Cities in other states and territories were locked down after a man infected with the virus worked at a gold mine owned by Newmont Corp. in the Tanami Desert in northern Australia. Authorities in the Northern Territory, which includes the Tanami Desert, say the man became infected during an overnight stay at a quarantine hotel in Brisbane, on the country’s east coast. More than 900 people left the mine for cities across Australia while the man was infectious.
“We still need to fix our quarantine system so that we don’t continue to see leaks and lockdowns while the majority of Australians remain unvaccinated,” said Australian Medical Association President Dr. Omar Khorshid.
The government hasn’t put specific dates on its road map.

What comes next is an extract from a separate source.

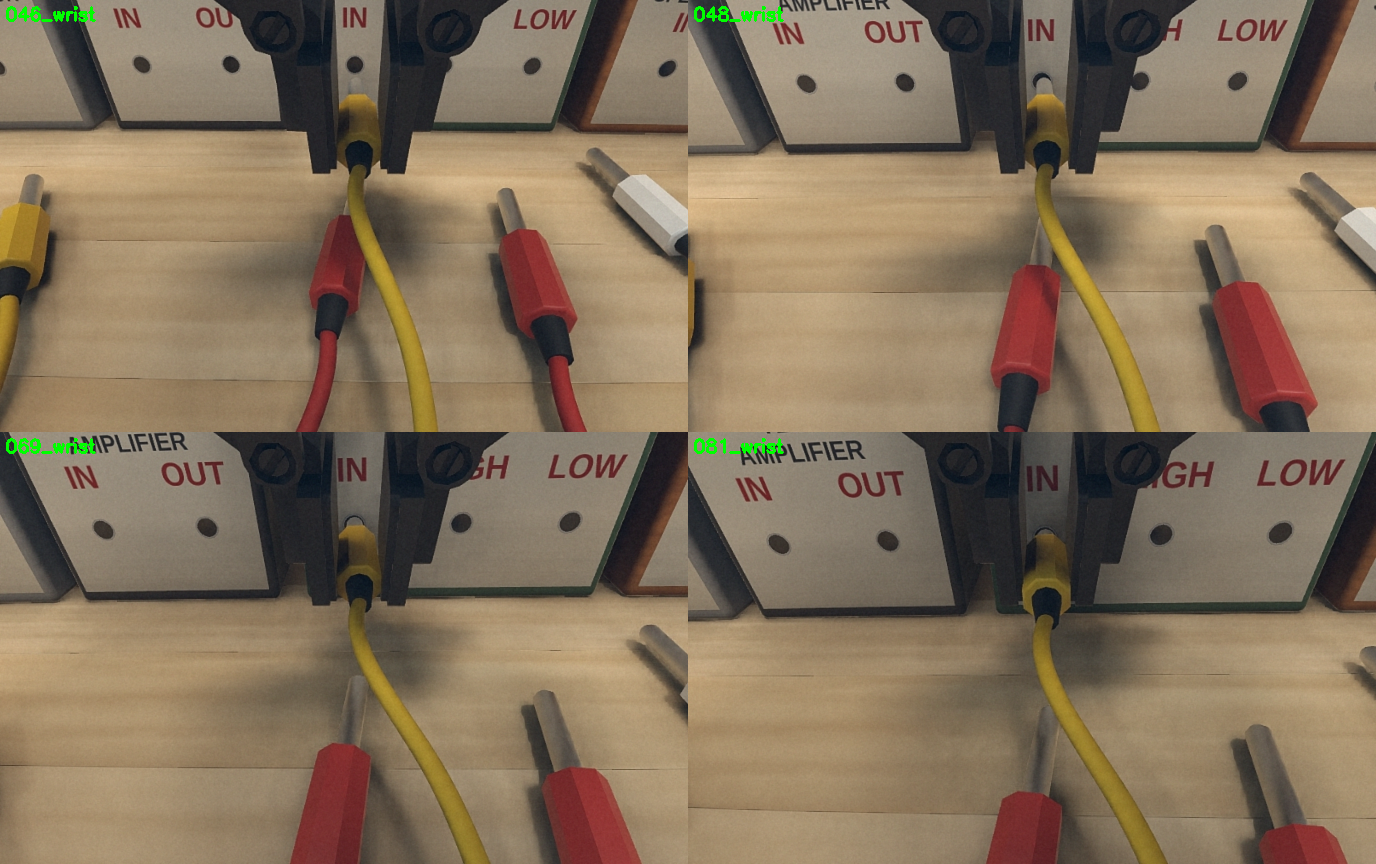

In the second phase, lockdowns would be used only in extreme circumstances, such as to prevent hospitals from being overwhelmed. Border controls would be relaxed for vaccinated residents.
A third phase would see caps abolished on returning travelers who have been vaccinated, and more travel bubbles with countries in the region, such as Singapore. Mr. Morrison said the final phase would involve authorities managing Covid-19 like any other infectious disease.
For Australia’s leaders, any move to roll back border restrictions is politically risky ahead of a federal election due within a year. Three in five Australians say borders should be closed at 25 active cases or fewer, according to a survey by JWS Research earlier this year.
However, border closures also act as a drag on Australia’s economic recovery and disproportionately hurt communities that rely on foreign visitors or students. Australian universities, for example, have cut more than 17,000 jobs since the pandemic began, according to industry group Universities Australia.